1. A UAV indoor 3D reconstruction device integrating multimodal data, characterized in that: include: A fuselage body and a multimodal data acquisition module, a main control module and a flight control module arranged on the fuselage body, wherein the multimodal data acquisition module includes a laser radar, a binocular vision camera and an event camera, and the laser radar, binocular vision camera, event camera and flight control module are respectively connected to the main control module, wherein the main control module is used to realize three-dimensional reconstruction of indoor scenes based on the multimodal data of indoor scenes collected by the multimodal data acquisition module and the drone posture data provided by the flight control module.

2. The device for indoor 3D reconstruction of an unmanned aerial vehicle by fusing multimodal data according to claim 1, wherein: The fuselage body includes a drone frame, a bottom fixed platform, a top fixed platform and a plurality of isolation columns. The drone frame is a planar structure formed by staggered connection of a plurality of first connecting rods. The bottom fixed platform is arranged on the lower surface of the drone frame, and the top fixed platform is arranged on the upper surface of the drone frame. A plurality of isolation columns penetrate the bottom fixed platform and the top fixed platform to achieve the fixation of the bottom fixed platform and the top fixed platform.

3. The device for indoor 3D reconstruction of unmanned aerial vehicles by fusing multimodal data according to claim 2, wherein: A cavity is formed by extending sections of a plurality of isolation columns extending from above the top fixing platform. The main control module is fixed on the upper surface of the top fixing platform and is confined within the cavity.

4. The device for indoor 3D reconstruction of unmanned aerial vehicles by fusing multimodal data according to claim 3, characterized in that: The laser radar is arranged on the upper surface of the main control module and is confined within the cavity.

5. The device for indoor 3D reconstruction of unmanned aerial vehicles by fusing multimodal data according to claim 2, wherein: A bracket is provided on one side of the top fixed platform, and the event camera is mounted on the side wall of the bracket.

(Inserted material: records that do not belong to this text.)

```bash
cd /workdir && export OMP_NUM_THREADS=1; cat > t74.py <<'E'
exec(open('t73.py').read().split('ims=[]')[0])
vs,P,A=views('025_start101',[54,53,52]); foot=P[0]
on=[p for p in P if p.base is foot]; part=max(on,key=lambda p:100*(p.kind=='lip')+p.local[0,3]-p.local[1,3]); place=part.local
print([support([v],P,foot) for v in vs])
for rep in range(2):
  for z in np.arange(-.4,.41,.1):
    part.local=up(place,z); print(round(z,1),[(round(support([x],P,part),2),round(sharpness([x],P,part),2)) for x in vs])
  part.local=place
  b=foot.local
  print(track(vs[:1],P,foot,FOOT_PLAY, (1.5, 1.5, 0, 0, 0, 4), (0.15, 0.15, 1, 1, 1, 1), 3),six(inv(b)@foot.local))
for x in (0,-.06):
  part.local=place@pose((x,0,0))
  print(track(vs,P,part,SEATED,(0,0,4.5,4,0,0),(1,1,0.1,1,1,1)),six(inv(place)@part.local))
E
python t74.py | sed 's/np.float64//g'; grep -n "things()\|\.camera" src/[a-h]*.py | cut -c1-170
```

6. The device for indoor 3D reconstruction of an unmanned aerial vehicle by fusing multimodal data according to claim 5, characterized in that: The binocular vision camera is arranged on the lower surface of the drone frame on a side close to the event camera.

7. The device for indoor 3D reconstruction of an unmanned aerial vehicle by fusing multimodal data according to claim 2, wherein: The flight control module is arranged on the upper surface of the bottom fixed platform. The device also includes an electronic speed regulator, which is arranged between the bottom fixed platform and the flight control module. A battery is fixed on the lower surface of the bottom fixed platform.

8. The device for indoor 3D reconstruction of an unmanned aerial vehicle by fusing multimodal data according to claim 1, wherein: The installation sides of the laser radar, binocular vision camera and event camera are provided with rubber pads.

9. The device for indoor 3D reconstruction of an unmanned aerial vehicle by fusing multimodal data according to claim 3, wherein: The ends of the extension sections of the multiple isolation columns extending from above the top fixed platform are connected through multiple second connecting rods to form a fixing frame. The device also includes an RTK antenna, which is arranged on the fixing frame and connected to the main control module.

10. An indoor 3D reconstruction system for unmanned aerial vehicles integrating multimodal data, characterized in that: include: Ground station host computer; Ground receiving device; as well as The UAV indoor 3D reconstruction device for fusing multimodal data according to any one of claims 1 to 9; the ground station host computer and the ground receiving device are respectively connected to the main control module in the UAV indoor 3D reconstruction device.